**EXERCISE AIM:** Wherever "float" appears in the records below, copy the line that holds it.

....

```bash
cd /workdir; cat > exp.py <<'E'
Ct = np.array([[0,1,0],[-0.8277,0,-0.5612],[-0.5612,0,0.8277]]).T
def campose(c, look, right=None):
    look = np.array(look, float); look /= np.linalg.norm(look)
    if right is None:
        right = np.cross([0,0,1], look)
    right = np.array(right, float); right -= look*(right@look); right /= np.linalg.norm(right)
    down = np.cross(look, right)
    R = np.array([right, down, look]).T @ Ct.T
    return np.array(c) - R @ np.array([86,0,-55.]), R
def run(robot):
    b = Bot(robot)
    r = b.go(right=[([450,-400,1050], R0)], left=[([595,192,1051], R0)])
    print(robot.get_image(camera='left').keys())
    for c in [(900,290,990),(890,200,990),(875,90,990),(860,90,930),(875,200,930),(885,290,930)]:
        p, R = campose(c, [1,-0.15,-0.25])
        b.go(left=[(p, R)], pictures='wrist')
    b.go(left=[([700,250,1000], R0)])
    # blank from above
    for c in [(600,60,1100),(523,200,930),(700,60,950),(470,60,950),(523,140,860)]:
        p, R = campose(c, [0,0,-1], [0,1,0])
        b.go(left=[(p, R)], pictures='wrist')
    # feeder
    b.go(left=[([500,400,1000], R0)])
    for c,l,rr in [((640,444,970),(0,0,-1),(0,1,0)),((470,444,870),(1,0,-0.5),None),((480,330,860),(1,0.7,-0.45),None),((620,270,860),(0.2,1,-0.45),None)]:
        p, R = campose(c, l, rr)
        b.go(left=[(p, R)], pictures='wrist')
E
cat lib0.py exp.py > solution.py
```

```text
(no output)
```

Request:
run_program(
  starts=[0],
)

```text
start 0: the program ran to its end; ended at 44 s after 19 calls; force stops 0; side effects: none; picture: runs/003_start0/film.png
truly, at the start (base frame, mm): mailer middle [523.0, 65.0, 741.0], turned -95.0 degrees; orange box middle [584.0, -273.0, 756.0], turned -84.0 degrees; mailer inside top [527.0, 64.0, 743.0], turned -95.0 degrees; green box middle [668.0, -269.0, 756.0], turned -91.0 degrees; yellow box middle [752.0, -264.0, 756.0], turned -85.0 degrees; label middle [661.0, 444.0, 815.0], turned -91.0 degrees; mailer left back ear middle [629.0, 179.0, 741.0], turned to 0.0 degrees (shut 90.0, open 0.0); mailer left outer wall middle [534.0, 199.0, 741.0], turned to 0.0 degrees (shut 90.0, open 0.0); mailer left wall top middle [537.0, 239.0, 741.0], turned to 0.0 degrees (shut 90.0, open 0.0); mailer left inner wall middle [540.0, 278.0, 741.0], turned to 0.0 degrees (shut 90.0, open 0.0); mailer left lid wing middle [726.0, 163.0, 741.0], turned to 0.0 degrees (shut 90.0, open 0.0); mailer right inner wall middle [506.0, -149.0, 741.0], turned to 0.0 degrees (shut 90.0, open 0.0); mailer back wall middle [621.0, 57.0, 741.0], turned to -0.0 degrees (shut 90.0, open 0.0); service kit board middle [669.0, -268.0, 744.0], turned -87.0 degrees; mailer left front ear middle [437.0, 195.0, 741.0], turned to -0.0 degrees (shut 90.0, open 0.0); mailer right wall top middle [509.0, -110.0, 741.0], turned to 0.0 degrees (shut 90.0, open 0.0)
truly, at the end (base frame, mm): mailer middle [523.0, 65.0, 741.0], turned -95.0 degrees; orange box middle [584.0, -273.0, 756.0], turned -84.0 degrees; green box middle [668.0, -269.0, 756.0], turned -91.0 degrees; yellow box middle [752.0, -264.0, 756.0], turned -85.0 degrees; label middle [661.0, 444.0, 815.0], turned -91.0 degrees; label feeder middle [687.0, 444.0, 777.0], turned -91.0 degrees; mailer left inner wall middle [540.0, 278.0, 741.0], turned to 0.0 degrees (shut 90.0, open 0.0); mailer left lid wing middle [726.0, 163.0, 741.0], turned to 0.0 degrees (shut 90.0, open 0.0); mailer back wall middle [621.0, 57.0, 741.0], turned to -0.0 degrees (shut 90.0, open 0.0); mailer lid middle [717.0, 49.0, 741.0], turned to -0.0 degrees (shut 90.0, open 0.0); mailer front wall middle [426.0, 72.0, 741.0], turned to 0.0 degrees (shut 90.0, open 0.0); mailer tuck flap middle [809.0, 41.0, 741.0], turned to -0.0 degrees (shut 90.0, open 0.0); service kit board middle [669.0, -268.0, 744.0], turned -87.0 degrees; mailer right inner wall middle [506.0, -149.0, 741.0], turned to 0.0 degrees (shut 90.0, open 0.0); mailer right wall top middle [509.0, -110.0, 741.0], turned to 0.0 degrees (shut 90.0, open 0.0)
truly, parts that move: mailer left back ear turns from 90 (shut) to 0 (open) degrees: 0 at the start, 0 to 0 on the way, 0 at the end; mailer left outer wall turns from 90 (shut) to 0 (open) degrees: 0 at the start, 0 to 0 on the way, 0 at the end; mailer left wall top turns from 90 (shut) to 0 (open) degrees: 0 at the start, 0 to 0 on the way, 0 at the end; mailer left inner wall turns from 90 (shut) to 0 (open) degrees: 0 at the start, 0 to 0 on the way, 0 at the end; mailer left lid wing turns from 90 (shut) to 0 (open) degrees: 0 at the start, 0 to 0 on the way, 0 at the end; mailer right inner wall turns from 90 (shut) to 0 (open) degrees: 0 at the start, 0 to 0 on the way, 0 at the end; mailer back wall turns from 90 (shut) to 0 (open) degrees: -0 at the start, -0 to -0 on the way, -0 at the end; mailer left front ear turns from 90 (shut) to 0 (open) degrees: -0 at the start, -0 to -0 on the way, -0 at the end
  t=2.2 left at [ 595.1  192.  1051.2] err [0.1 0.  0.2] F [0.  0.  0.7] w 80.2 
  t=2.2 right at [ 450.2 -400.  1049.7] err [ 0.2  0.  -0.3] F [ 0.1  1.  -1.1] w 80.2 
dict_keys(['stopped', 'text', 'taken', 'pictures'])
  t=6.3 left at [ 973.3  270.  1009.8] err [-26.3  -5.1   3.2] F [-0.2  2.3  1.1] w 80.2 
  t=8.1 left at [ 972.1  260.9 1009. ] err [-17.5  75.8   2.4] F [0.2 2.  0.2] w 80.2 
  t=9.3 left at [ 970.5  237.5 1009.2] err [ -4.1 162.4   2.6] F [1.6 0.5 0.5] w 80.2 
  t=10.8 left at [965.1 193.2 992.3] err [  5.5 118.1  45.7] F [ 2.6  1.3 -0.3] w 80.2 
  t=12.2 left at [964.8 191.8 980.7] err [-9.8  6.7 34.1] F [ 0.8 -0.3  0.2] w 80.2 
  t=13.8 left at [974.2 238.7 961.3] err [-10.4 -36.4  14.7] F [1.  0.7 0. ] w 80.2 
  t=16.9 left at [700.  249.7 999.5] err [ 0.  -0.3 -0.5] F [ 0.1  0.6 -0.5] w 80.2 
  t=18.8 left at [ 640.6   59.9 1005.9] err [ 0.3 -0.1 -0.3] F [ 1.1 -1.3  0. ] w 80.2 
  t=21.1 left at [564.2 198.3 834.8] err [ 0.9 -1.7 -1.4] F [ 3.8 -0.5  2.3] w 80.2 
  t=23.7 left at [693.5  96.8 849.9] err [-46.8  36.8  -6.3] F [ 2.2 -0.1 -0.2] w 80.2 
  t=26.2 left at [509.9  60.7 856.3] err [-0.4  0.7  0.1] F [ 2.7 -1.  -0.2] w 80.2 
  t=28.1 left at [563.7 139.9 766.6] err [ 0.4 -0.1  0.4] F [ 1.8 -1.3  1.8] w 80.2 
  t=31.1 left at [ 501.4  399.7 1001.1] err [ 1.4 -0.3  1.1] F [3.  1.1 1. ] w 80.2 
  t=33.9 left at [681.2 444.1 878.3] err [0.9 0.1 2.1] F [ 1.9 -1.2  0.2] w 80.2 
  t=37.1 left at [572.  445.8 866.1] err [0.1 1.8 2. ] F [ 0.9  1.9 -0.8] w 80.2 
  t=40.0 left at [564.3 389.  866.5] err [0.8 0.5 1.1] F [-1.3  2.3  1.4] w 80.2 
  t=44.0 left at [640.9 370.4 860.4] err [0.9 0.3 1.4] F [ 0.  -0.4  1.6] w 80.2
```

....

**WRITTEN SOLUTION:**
    look = np.array(look, float); look /= np.linalg.norm(look)
    right = np.array(right, float); right -= look*(right@look); right /= np.linalg.norm(right)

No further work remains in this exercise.